In the opening days of 2020, Maj. Gen. Qasem Soleimani, commander of the Islamic Revolutionary Guard Corps’ (IRGC) Quds Force, was killed by a US drone strike outside Baghdad International Airport. Soleimani was traveling with a host of leading figures from Iraq’s Popular Mobilization Forces (PMF), including deputy commander Abu Mahdi al-Muhandis.
Afshin Rattansi, host of RT’s “Going Underground,” recently spoke with the slain general’s daughter, Zaynab Soleimani, who condemned outgoing US President Donald Trump and incoming US President-elect Joe Biden in equal terms.
“There’s no difference between Biden and Trump, they are the same guy,” the younger Soleimani told Rattansi in an interview due to air on Wednesday. “They are following the same policy, there is no difference between them. Trump ordered the killing of my father, but Biden supported that, so there’s no difference.”

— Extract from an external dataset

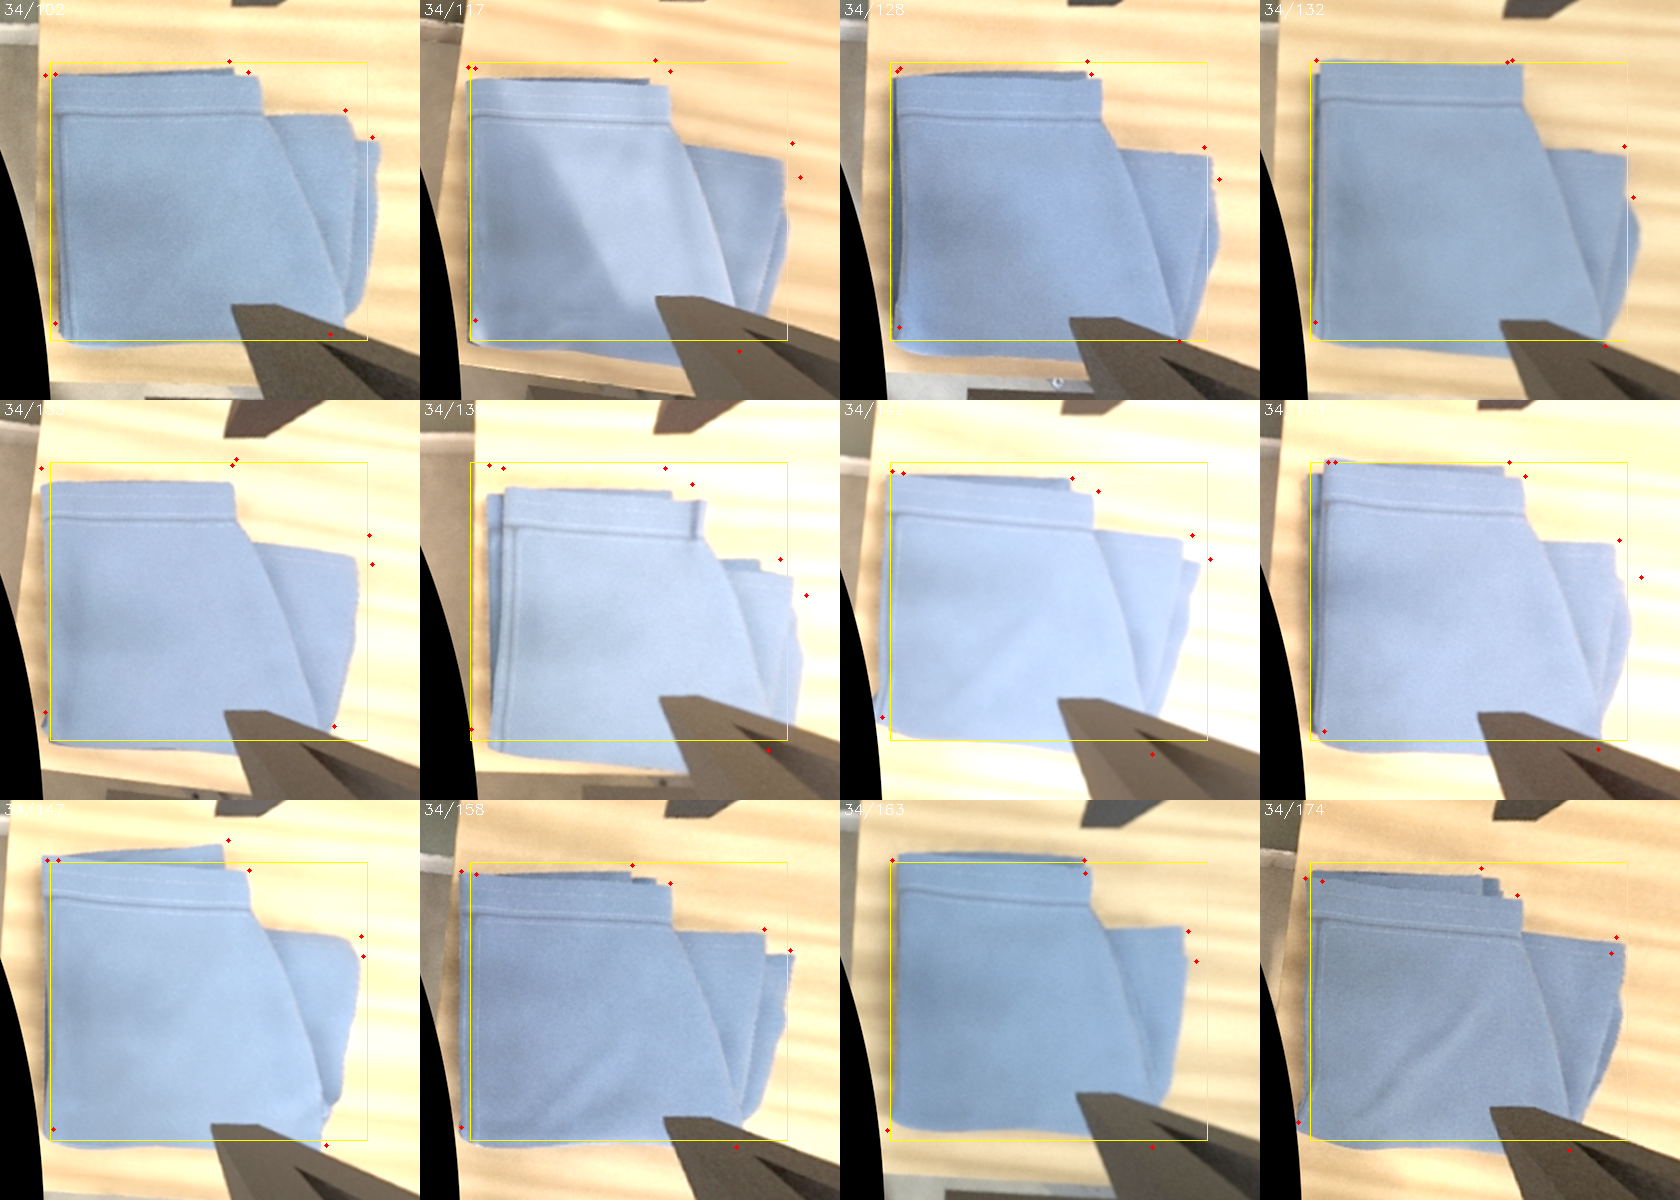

“No American will mourn Qassem Soleimani’s passing,” Biden said in a statement tweeted on January 2, when news of Soliemani’s death broke in the US. “He deserved to be brought to justice for his crimes against American troops and thousands of innocents throughout the region. He supported terror and sowed chaos.”
Trump claimed Soleimani, through the PMF and other groups, had masterminded terrorist attacks on US forces and was planning to attack four US embassies - claims senior administration and defense officials told the Washington Post were doubtful or exaggerated at best.
In reality, Soleimani’s close association with the PMF stems from his leadership of Iran and Iraq’s joint fight against Daesh, in which the PMF played a major role in evicting the terrorist group from Iraq and its eventual downfall.
“After killing my father, America thought that everything will be stopped, because they killed General Soleimani, the power of the Middle East. But they are so wrong,” Zaynab Soleimani said.
However, Biden has also signaled his willingness to depart from Trump’s policy and return to the 2015 nuclear agreement with Iran that Trump unilaterally torpedoed in 2018.
Earlier this month, Biden said “it’s going to be hard,” but he would resume cooperating with Tehran under the terms of the 2015 Joint Comprehensive Plan of Action (JCPOA) "as a starting point for follow-on negotiations" if Tehran returned to the agreement’s constraints.
The deal stipulated that Iran would abandon its nuclear weapons program and retain only a small quantity of radioactive material for nuclear power plants and medical research, and in exchange the US and its allies would lower strangling economic sanctions against Iran. When Trump claimed against all evidence that Iran had broken the deal, the sanctions returned, crippling the country’s economy.
“[T]he last goddamn thing we need in that part of the world is a buildup of nuclear capability,” Biden added. “In consultation with our allies and partners, we’re going to engage in negotiations and follow-on agreements to tighten and lengthen Iran’s nuclear constraints, as well as address the missile program.”
Biden’s Iranian counterpart, President Hassan Rouhani, has signaled a willingness to cooperate, but noted that renegotiating the JCPOA was not on the table.
“The United States must return to the commitments it has already made,” Rouhani said at a Monday news conference. “[A]nd as we said before, if everyone returns to their full commitments, we will return to our full commitments ... I will not postpone it until the next hour.”
Biden was confirmed as president-elect by the US Electoral College on Monday and will be sworn in as US president on January 20, 2021.